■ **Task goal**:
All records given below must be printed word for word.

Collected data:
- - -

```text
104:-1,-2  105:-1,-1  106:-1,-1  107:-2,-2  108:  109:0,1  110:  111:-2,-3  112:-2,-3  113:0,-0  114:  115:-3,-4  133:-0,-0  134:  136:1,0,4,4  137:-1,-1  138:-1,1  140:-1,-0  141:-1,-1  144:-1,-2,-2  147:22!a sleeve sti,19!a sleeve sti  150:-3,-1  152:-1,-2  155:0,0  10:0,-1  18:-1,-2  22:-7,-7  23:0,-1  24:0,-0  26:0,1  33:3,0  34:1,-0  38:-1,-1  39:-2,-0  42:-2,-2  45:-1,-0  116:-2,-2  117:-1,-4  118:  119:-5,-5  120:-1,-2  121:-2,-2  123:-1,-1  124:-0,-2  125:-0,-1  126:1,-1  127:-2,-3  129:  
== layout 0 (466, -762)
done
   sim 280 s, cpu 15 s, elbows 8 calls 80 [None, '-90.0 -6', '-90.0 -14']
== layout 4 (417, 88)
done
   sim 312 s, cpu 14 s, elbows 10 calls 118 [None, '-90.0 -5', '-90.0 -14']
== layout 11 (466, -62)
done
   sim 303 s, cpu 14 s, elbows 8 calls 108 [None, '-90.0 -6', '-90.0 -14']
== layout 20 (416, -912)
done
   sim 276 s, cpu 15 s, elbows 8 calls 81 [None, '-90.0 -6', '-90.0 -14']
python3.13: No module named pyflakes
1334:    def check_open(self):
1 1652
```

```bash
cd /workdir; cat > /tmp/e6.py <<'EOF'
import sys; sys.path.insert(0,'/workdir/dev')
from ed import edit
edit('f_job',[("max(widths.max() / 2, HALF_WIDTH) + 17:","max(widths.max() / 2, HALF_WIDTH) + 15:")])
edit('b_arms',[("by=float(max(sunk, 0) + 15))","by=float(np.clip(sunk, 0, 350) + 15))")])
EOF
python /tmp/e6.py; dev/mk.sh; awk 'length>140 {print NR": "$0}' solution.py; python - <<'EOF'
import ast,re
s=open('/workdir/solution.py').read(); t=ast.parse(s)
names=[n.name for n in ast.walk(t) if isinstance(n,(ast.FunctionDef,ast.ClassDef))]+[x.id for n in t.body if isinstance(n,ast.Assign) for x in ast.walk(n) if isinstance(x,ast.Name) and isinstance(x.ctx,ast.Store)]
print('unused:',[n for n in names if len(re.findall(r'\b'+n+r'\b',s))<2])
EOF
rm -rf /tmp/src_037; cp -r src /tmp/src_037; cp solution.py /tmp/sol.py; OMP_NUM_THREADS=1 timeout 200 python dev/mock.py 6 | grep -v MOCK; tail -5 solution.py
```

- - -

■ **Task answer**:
```text
104:-1,-2  105:-1,-1  106:-1,-1  107:-2,-2  108:  109:0,1  110:  111:-2,-3  112:-2,-3  113:0,-0  114:  115:-3,-4  133:-0,-0  134:  136:1,0,4,4  137:-1,-1  138:-1,1  140:-1,-0  141:-1,-1  144:-1,-2,-2  147:22!a sleeve sti,19!a sleeve sti  150:-3,-1  152:-1,-2  155:0,0  10:0,-1  18:-1,-2  22:-7,-7  23:0,-1  24:0,-0  26:0,1  33:3,0  34:1,-0  38:-1,-1  39:-2,-0  42:-2,-2  45:-1,-0  116:-2,-2  117:-1,-4  118:  119:-5,-5  120:-1,-2  121:-2,-2  123:-1,-1  124:-0,-2  125:-0,-1  126:1,-1  127:-2,-3  129:  
== layout 0 (466, -762)
done
   sim 280 s, cpu 15 s, elbows 8 calls 80 [None, '-90.0 -6', '-90.0 -14']
== layout 4 (417, 88)
done
   sim 312 s, cpu 14 s, elbows 10 calls 118 [None, '-90.0 -5', '-90.0 -14']
== layout 11 (466, -62)
done
   sim 303 s, cpu 14 s, elbows 8 calls 108 [None, '-90.0 -6', '-90.0 -14']
== layout 20 (416, -912)
done
   sim 276 s, cpu 15 s, elbows 8 calls 81 [None, '-90.0 -6', '-90.0 -14']
python3.13: No module named pyflakes
1334:    def check_open(self):
1 1652
```

```bash
cd /workdir; cat > /tmp/e6.py <<'EOF'
import sys; sys.path.insert(0,'/workdir/dev')
from ed import edit
edit('f_job',[("max(widths.max() / 2, HALF_WIDTH) + 17:","max(widths.max() / 2, HALF_WIDTH) + 15:")])
edit('b_arms',[("by=float(max(sunk, 0) + 15))","by=float(np.clip(sunk, 0, 350) + 15))")])
EOF
python /tmp/e6.py; dev/mk.sh; awk 'length>140 {print NR": "$0}' solution.py; python - <<'EOF'
import ast,re
s=open('/workdir/solution.py').read(); t=ast.parse(s)
names=[n.name for n in ast.walk(t) if isinstance(n,(ast.FunctionDef,ast.ClassDef))]+[x.id for n in t.body if isinstance(n,ast.Assign) for x in ast.walk(n) if isinstance(x,ast.Name) and isinstance(x.ctx,ast.Store)]
print('unused:',[n for n in names if len(re.findall(r'\b'+n+r'\b',s))<2])
EOF
rm -rf /tmp/src_037; cp -r src /tmp/src_037; cp solution.py /tmp/sol.py; OMP_NUM_THREADS=1 timeout 200 python dev/mock.py 6 | grep -v MOCK; tail -5 solution.py
```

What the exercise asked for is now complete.